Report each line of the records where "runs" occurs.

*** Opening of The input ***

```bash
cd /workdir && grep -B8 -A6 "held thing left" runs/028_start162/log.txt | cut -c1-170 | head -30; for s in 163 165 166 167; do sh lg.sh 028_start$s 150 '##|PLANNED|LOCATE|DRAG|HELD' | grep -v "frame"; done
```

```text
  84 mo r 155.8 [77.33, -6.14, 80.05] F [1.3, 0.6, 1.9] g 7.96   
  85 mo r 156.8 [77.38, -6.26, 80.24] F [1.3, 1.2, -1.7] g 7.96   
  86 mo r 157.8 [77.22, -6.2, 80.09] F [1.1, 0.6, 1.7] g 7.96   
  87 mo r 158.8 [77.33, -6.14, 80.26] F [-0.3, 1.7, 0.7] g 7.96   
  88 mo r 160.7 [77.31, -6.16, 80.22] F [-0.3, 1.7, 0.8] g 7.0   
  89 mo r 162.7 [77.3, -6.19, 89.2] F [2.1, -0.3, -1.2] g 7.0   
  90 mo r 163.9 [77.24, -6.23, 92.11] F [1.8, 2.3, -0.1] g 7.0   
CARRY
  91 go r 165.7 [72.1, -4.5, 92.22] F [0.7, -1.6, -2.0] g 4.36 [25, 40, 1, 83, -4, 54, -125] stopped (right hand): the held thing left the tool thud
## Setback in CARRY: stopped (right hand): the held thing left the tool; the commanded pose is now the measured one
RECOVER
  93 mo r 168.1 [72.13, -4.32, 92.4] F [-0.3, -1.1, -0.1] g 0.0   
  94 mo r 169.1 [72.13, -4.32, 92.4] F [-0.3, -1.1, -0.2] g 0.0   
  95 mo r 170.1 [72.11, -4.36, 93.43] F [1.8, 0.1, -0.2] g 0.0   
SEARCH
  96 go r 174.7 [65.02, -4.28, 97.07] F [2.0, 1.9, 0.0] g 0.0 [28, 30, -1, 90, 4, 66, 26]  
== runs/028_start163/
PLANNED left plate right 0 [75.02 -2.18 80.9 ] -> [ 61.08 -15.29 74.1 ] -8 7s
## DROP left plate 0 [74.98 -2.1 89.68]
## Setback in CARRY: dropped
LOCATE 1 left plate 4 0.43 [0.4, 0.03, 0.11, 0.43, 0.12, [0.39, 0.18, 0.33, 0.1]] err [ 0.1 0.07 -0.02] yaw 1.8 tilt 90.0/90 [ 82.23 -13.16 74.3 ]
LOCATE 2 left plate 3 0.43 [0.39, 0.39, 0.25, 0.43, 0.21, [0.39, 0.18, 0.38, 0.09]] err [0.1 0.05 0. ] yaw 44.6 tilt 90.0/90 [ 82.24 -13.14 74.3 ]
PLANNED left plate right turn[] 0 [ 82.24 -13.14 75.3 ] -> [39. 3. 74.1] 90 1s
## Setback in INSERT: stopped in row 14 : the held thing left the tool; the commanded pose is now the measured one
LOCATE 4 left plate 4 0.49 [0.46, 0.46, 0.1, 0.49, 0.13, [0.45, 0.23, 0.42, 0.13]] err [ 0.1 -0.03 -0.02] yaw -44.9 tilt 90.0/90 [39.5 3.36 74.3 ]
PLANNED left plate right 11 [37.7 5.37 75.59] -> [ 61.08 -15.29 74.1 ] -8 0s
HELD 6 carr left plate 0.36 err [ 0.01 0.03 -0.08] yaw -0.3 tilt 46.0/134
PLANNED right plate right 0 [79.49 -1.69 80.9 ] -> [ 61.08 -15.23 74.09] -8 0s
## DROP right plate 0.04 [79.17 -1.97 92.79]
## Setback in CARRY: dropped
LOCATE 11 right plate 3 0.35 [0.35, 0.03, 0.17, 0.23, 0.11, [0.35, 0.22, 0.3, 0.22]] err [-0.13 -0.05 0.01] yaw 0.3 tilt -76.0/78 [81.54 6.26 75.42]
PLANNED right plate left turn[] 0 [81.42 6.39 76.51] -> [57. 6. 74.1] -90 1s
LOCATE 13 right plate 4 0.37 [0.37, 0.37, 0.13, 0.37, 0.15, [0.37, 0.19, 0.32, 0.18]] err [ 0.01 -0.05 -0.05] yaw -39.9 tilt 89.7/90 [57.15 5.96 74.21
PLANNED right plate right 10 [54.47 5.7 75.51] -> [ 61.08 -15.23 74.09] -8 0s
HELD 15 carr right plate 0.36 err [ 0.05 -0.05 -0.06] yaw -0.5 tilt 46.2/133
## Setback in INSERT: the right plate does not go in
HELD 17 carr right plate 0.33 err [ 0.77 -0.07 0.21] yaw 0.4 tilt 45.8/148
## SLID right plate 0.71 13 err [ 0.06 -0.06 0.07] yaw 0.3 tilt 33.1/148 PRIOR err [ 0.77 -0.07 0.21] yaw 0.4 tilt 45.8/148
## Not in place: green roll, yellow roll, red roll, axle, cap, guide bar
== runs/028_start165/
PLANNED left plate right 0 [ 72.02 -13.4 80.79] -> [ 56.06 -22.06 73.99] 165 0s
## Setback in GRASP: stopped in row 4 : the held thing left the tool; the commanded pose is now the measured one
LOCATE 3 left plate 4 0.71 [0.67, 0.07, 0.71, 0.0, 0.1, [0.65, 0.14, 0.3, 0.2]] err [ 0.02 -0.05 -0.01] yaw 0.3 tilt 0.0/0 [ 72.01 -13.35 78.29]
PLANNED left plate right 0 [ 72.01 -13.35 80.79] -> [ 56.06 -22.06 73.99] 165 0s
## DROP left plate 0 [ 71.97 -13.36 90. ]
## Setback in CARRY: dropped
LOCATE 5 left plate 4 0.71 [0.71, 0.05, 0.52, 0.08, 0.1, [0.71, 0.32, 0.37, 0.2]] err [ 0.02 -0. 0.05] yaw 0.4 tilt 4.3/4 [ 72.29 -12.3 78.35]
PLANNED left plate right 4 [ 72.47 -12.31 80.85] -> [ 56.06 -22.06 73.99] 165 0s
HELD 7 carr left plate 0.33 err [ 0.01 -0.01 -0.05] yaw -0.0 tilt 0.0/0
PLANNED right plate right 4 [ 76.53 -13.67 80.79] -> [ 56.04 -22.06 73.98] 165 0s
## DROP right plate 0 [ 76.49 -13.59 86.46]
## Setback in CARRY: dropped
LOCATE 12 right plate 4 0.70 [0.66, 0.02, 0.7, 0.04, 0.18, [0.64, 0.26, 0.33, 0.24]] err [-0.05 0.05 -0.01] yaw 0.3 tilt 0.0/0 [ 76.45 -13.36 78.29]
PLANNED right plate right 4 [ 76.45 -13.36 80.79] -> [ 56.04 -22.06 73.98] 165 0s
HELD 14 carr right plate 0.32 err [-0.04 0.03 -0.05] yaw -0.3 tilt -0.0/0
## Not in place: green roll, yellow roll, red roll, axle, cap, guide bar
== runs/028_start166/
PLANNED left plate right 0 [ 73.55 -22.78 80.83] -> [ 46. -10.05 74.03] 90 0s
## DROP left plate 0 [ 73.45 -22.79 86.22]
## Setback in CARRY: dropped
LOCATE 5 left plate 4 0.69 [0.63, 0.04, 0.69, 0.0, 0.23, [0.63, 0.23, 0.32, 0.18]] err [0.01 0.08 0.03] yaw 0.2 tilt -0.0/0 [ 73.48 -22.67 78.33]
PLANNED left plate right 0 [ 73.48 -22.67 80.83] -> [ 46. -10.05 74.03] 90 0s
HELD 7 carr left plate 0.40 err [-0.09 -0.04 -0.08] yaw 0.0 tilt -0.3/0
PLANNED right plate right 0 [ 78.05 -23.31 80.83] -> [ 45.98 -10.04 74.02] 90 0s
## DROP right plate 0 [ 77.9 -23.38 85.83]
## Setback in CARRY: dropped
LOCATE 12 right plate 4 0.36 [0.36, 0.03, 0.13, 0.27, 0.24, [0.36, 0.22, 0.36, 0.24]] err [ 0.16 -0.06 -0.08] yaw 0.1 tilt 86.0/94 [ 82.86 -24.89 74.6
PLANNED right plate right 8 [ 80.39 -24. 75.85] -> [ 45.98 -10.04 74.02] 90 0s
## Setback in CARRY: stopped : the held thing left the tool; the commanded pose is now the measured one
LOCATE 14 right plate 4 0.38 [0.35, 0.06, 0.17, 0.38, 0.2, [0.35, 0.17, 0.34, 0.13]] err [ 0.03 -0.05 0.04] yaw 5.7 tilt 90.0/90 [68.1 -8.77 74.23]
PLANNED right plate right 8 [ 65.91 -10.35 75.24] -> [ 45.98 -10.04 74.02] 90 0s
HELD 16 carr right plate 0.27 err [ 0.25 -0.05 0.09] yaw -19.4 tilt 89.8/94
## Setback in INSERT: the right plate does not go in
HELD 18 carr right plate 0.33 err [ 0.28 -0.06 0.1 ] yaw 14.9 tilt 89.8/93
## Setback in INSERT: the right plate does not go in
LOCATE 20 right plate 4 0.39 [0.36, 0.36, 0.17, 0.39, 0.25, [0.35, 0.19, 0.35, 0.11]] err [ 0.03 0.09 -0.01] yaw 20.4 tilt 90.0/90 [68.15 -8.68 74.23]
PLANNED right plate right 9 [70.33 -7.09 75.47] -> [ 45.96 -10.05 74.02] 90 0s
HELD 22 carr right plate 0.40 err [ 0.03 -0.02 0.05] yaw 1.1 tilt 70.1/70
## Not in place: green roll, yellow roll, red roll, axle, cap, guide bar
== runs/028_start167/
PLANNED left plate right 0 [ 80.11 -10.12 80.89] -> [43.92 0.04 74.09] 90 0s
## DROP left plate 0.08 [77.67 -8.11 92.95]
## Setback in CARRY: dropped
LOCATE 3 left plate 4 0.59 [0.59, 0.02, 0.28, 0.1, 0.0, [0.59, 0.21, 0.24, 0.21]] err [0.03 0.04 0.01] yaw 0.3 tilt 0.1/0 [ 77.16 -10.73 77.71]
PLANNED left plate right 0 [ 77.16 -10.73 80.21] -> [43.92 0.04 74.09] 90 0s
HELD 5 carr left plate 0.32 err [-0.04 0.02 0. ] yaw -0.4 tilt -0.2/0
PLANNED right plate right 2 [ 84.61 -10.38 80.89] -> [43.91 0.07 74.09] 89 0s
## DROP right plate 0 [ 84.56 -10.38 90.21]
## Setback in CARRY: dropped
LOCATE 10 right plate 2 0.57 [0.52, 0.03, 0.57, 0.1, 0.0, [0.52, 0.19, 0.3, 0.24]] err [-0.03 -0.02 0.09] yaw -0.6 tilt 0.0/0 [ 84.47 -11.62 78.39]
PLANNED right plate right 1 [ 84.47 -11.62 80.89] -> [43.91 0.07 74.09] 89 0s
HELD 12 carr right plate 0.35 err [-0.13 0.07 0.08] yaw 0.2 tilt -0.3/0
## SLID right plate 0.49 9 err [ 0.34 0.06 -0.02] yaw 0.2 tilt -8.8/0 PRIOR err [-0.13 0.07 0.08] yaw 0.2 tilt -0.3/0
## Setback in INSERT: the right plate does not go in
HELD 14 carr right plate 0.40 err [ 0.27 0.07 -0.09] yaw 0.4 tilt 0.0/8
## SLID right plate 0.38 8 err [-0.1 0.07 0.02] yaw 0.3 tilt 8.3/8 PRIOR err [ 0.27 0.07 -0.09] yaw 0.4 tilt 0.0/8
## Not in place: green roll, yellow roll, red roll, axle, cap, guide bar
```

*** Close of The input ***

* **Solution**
cd /workdir && grep -B8 -A6 "held thing left" runs/028_start162/log.txt | cut -c1-170 | head -30; for s in 163 165 166 167; do sh lg.sh 028_start$s 150 '##|PLANNED|LOCATE|DRAG|HELD' | grep -v "frame"; done
== runs/028_start163/
== runs/028_start165/
== runs/028_start166/
== runs/028_start167/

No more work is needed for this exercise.